This book has no plot, no gripping action and when you put it down, you don’t feel any sense of achievement. It’s rather tiring, and exhausting to the point you open Netflix and start watching some meaningless show.
The Catcher in the Rye is a long monologue about Holden Caulfield and how everything in his world is pitted against him. As monologues go, we get to see only Holden’s justifications, and his explanations about his actions leave the reader dissatisfied.
The book begins with Holden Caulfield, our phoney protagonist, and frustrated teenager, getting expelled from school because he cared little for school to the point of not attending an exam. The school management and the Principal, already tired of his behaviour, ask him to leave. Holden, the rich entitled teenager he is, decides to spend the next two days in New York before going home. In these two days, he drinks a dozen jugs of alcohol, hires a prostitute, goes on a date with his ex, just to tell her rude things, gets into brawls and eventually becomes depressed and decides to leave his family to make his ‘own way in the world of adults’.
Holden is a rich kid with a skewed view of the world, and a whiny brat. Sure, I believe we all were entitled and whiny in our teens but that’s the point of this book. It’s about Holden’s battle with the world and finding a place in a world that doesn’t care about his brother’s death, his abuse, his parents’ relationship, and a hundred other things Holden clings on to and worries about. This is the underlying message: You have to move on, irrespective of what happens, and how fucked up your own world is because the bigger world will not let you remain the child/adolescent you wish to be.

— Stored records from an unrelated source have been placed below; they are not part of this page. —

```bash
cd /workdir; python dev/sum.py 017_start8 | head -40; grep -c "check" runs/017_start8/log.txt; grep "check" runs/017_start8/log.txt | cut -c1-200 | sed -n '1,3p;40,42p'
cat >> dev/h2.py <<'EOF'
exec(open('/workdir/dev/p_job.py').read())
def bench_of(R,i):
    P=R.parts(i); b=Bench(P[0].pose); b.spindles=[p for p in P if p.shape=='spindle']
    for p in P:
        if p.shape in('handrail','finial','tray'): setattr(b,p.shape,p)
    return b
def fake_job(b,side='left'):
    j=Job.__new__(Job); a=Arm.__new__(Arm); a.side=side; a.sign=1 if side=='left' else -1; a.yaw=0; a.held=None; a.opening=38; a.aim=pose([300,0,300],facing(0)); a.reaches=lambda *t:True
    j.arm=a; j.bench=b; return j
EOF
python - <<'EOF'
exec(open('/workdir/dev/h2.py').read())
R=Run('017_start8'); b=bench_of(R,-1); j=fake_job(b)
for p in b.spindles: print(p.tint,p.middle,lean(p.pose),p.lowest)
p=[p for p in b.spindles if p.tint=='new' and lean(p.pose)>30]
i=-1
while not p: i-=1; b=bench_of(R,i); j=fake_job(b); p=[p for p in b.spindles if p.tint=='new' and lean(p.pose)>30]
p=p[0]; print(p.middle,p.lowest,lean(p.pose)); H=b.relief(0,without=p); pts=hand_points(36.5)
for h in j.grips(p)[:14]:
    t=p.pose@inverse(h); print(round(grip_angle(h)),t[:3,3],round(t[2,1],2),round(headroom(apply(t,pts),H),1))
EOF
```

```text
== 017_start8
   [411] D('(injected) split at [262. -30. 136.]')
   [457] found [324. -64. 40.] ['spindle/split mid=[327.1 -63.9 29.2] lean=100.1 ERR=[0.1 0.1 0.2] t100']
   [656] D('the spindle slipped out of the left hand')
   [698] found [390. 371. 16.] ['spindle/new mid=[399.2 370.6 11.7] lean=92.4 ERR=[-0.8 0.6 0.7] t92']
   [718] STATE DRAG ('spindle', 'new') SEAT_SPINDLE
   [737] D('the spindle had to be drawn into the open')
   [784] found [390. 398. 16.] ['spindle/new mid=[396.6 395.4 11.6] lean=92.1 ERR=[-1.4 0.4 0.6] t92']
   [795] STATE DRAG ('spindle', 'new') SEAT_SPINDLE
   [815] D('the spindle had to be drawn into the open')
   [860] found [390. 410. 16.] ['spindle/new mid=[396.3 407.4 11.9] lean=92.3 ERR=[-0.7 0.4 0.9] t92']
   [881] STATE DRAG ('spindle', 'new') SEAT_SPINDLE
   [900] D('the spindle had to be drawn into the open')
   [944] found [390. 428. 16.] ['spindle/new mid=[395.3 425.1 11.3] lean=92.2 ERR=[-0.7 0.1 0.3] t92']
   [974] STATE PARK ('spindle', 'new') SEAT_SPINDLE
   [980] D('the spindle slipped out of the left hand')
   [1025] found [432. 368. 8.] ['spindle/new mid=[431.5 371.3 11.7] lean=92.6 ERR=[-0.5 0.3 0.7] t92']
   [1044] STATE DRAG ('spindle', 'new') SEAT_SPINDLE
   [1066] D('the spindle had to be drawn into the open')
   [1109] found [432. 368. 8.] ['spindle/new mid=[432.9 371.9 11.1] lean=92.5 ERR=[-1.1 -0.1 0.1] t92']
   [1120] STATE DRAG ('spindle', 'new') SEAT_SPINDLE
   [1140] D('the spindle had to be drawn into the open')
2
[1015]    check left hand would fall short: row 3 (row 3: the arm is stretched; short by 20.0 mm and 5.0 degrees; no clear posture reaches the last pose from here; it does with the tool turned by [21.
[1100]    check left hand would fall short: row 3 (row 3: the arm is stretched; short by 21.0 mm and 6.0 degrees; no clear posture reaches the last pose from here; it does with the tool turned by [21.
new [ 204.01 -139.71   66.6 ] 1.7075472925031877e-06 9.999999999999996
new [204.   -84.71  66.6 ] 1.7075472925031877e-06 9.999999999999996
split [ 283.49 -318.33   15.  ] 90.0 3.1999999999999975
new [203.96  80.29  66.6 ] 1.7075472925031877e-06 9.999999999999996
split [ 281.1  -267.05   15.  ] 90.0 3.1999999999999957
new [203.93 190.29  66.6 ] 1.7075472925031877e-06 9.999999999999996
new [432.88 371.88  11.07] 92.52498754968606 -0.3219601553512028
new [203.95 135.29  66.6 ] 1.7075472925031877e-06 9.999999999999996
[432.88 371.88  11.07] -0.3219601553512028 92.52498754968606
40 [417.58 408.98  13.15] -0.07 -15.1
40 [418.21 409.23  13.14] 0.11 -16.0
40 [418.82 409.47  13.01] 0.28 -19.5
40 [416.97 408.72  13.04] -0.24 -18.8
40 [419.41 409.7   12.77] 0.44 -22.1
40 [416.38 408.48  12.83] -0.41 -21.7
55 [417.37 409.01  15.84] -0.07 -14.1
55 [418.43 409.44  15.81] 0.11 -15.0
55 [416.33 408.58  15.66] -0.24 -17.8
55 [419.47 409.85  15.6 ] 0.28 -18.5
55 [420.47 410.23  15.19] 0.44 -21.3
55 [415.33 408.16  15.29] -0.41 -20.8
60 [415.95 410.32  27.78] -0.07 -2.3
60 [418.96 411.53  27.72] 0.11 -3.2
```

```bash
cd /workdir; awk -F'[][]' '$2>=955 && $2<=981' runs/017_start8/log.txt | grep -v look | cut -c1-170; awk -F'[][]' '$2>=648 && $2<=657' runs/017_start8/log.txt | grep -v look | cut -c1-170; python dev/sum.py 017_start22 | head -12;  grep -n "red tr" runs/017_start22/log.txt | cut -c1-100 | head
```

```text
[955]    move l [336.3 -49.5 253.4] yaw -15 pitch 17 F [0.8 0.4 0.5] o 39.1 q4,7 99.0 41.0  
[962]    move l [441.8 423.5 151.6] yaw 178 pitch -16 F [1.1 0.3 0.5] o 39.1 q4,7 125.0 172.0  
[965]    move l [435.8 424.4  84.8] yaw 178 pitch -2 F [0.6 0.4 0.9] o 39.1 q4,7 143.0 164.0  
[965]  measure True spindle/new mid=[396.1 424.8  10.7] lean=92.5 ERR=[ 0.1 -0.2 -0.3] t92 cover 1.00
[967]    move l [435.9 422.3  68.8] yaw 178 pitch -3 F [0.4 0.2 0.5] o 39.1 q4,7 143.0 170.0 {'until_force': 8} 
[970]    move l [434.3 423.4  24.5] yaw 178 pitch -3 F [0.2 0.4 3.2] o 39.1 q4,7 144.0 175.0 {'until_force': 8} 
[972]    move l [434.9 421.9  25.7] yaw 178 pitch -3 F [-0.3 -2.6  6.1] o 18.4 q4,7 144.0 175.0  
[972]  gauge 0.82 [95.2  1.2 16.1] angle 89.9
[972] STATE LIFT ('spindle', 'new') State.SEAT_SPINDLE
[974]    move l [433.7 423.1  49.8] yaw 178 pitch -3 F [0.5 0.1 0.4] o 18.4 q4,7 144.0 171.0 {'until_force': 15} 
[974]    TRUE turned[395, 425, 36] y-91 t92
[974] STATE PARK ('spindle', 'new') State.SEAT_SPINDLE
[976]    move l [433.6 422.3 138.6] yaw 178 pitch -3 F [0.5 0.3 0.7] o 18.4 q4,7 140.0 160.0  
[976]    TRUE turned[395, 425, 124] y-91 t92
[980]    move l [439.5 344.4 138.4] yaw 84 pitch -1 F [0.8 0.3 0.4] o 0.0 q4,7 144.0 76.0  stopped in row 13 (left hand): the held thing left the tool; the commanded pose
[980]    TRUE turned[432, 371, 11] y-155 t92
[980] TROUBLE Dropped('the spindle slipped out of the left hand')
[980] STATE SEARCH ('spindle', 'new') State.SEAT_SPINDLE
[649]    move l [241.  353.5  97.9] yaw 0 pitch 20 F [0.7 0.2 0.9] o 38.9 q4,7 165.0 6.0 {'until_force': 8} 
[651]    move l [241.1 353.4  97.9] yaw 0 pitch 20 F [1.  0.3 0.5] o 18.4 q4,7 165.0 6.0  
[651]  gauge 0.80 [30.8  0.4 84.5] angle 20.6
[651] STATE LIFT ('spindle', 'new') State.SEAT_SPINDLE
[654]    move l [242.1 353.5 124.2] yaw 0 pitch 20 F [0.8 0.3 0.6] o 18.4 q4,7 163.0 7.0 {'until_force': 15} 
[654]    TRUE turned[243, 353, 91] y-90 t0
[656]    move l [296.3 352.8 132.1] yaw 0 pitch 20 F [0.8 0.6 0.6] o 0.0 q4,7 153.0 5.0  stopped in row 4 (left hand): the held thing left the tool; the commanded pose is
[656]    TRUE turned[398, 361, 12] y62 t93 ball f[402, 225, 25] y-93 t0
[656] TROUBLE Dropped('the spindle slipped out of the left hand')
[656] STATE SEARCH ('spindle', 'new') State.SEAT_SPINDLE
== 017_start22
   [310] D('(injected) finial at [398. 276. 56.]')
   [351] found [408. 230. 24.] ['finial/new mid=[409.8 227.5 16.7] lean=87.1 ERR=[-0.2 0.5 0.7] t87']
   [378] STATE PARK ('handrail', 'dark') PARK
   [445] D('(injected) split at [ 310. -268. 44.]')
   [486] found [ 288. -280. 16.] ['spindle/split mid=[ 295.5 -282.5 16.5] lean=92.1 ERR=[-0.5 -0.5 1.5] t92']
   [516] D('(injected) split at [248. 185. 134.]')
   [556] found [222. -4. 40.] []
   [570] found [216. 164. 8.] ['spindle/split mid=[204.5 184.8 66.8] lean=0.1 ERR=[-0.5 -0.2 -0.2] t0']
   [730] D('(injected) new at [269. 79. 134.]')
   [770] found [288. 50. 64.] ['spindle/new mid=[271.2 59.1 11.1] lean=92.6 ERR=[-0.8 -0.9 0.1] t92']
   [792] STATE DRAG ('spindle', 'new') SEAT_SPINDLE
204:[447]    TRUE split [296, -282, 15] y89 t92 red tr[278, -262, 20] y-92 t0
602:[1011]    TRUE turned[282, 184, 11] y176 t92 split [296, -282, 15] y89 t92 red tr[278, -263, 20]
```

There’s this beautiful piece of writing that describes the loss of innocence and sums up Holden’s thoughts. When Holden’s sister Phoebe asks him, what is it you want to be when you grow up, he says:
Thousands of little kids, and nobody’s around--nobody big, I mean--except me. And I’m standing on the edge of some crazy cliff. What I have to do, I have to catch everybody if they start to go over the cliff--I mean if they’re running and they don’t look where they’re going I have to come out from somewhere and catch them. That’s all I’d do all day. I’d just be the catcher in the rye and all.
This is Holden saying that he wants to protect the little children from the snares of adulthood. Author Salinger uses this paragraph to describe the loss of innocence and how Holden hopes no one should be allowed to go through the struggles he suffered. But Salinger makes it clear that everyone should take a fall from the cliff, to discover who we are and what we can do.
Holden’s little sister Phoebe was written beautifully. She has empathy and lends money to her brother and listens to everything he has to say (when he’s having a breakdown). For her age, Phoebe displays
Then what she did--it damn near killed me--she reached in my coat pocket and took out my red hunting hat and put it on my head.
Books involving existential questions, the idea that life is meaningless and the vanity of having a purpose are plenty, but I thought, one exclusively written from the point of view of a teenager like this, would go soft on exploring these themes. The fact that this book, written in the 1950s, is still considered as the king of coming age fiction confirms that The Catcher in the Rye aged gracefully.
You’re not the first person who was ever confused and frightened and even sickened by human behaviour. You’re by no means alone on that score, you’ll be excited and stimulated to know. Many, many men have been just as troubled morally and spiritually as you are right now. Happily, some of them kept records of their troubles. You’ll learn from them--if you want to. Just as someday, if you have something to offer, someone will learn something from you. It’s a beautiful reciprocal arrangement. And it isn’t education. It’s history. It’s poetry.
I wish Holden had listened to this advice from his teacher and acted upon it.
One thing that racks my brain is, I, a 24-year-old, relate to Holden ninety per cent of the time. Am I still a teenager at heart? Am I still overwhelmed with the idea of stepping into adult’s clothes and the struggles that come with it? Am I still looking at my past for some relief?